Lustrum |
2008-11-28
|
Hard to believe that next week it will be Five Full Years I live and work in Barcelona.
It seems like only yesterday that I closed the door on the empty house I then shared with three good friends, and drove our truck through the icy mist on to a new life. That night where we had no place to live I passed by my grandmother's house for dinner, a few hours late. My grandmother's not here anymore. Neither is her house. At least part of her floor is now the floor of my apartment.
Originally we planned to give it a try and see after a year. And then one turned into two, then two-and-a-half, and now five.
When I left there wasn't even a company yet to give me a contract. Now we're three companies, and our fifth move has taken us to an office of around 50 people now, and already people are complaining again about space. Par for the course.

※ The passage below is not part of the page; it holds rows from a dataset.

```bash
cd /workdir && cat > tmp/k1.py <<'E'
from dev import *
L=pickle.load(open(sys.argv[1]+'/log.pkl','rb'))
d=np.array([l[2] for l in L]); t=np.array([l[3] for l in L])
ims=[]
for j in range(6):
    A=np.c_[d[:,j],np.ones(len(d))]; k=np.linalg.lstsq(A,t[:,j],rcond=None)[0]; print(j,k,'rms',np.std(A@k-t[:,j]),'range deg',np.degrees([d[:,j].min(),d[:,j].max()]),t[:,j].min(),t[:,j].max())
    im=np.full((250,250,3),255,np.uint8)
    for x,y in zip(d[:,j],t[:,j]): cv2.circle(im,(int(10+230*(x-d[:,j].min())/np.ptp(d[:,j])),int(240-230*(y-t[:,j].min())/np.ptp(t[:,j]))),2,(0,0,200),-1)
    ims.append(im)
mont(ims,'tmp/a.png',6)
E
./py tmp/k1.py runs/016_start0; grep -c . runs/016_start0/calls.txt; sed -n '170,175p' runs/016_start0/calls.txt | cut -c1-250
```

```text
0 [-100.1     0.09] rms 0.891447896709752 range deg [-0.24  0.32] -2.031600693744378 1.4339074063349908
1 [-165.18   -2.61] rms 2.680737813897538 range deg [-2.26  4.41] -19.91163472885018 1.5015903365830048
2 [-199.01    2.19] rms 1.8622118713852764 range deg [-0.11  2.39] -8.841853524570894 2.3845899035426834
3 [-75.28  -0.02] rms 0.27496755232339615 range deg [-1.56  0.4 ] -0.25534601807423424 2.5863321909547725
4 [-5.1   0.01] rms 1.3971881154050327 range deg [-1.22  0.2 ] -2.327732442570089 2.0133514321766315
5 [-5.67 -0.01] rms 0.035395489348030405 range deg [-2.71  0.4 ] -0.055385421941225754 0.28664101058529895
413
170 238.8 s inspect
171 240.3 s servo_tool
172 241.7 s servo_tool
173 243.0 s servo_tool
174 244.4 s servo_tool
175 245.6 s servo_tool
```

I also guess I never actually publically informed about my move from Fluendo to Flumotion - it was just a logistical confirmation of a practical situation. Today Julien is managing Fluendo (the GStreamer/codecs/DVD company), and Elisa was always managed by Lionel anyway. And Flumotion is a full-blown commercial company.
Meanwhile, after a bit of a hiatus on my GStreamer involvement, I am slowly coming back to my plans of using GStreamer - the plans I had originally when I discovered GStreamer more than 7 years ago. I just reread my first post the mailing list, from April 10th 2001 - at least it wasn't a completely stupid question.
My original plan was to write some code that would play your music just like a radio would. Nicely mixed, correctly levelled, a good flow between songs, and playing what you like to hear. An extension of the thesis project I did a long time ago which I used in our student radio at the time.
But GStreamer being what it was at the time, I got sucked into the vortex and didn't really work on these ideas for a long time. I took a quick stab at it during 0.8 in the form of gst-python's gst.extend.jukebox which worked quite well already on the mixing front, but when it got ported to 0.10 using gnonlin it just never worked for me and was left abandoned.
So third time's a charm. After close to 10 years of random hacking, it's about time to decide on one good personal project to invest my time in before life takes over. And this time I think I want to write something that not only Linux people can use. I want to write something that my friends can use too, and that means it has to work on Windows.
My motivation comes from being annoyed at not being able to listen to my music the way I should want to. I've been lax at ripping my new CD's over the last 5 years, and a 300 CD backlog to show for it. My automatic playlists reflect my tastes of five years ago, and only once in a while do I bother to get some new tracks on one of my three computers or my Nokia, to which I then listen only in certain conditions. And every player I deal with annoys me to some extent. And none of them do any kind of decent crossfading, if at all.
I'm not promising anything yet, and I'm only at the beginning, but my experience makes me a happier hacker, advancing quicker from the idea to the code stage than way back when. That's a nice feeling. Over a few two hour nightly sessions, I've put together some code that analyzes tracks, calculates RMS and attack/decay envelopes, and puts together a half decent mix. I've written a simple example using gnonlin which allows me to pre-listen these mixes, playing 5 seconds of the first track alone, then the mix, then 5 seconds of the second track alone.
This makes it a lot easier to evaluate different mixing strategies, making them easier to tune later on. I'll have a fun plane trip with my laptop, earphones, and three batteries.
If you happen to be adventurous and interested, you can always check out the repository and play around a bit and see if it can mix your tracks at all.
So, I'm celebrating my Lustrum of Fluendo and Barcelona with a bit of code for a new project!
Sadly, the names I was considering a few years ago were already taken - pyjama is now a jamendo python application (mine would have been Just Another Music Application - in Python), and Orpheus, which also exists. So for now I recycled a name of a previous project that handled another aspect of the problem.
8 hours of plane hacking baby! Here I go.
svn tries to grab an extern (dad/dad/extern/log), and when it does it asks for a password for svn@code.fluendo.com. The code won’t run without this. I’d love to check it out, but I can’t atm.
Comment by Larry Reaves — 2008-11-28 @ 22:23
Welcome on Planet Python and have fun with your new pet project :)
Comment by phil — 2008-11-28 @ 23:25
I’m adventurous and interested but I don’t have a clue how to play around with the repository.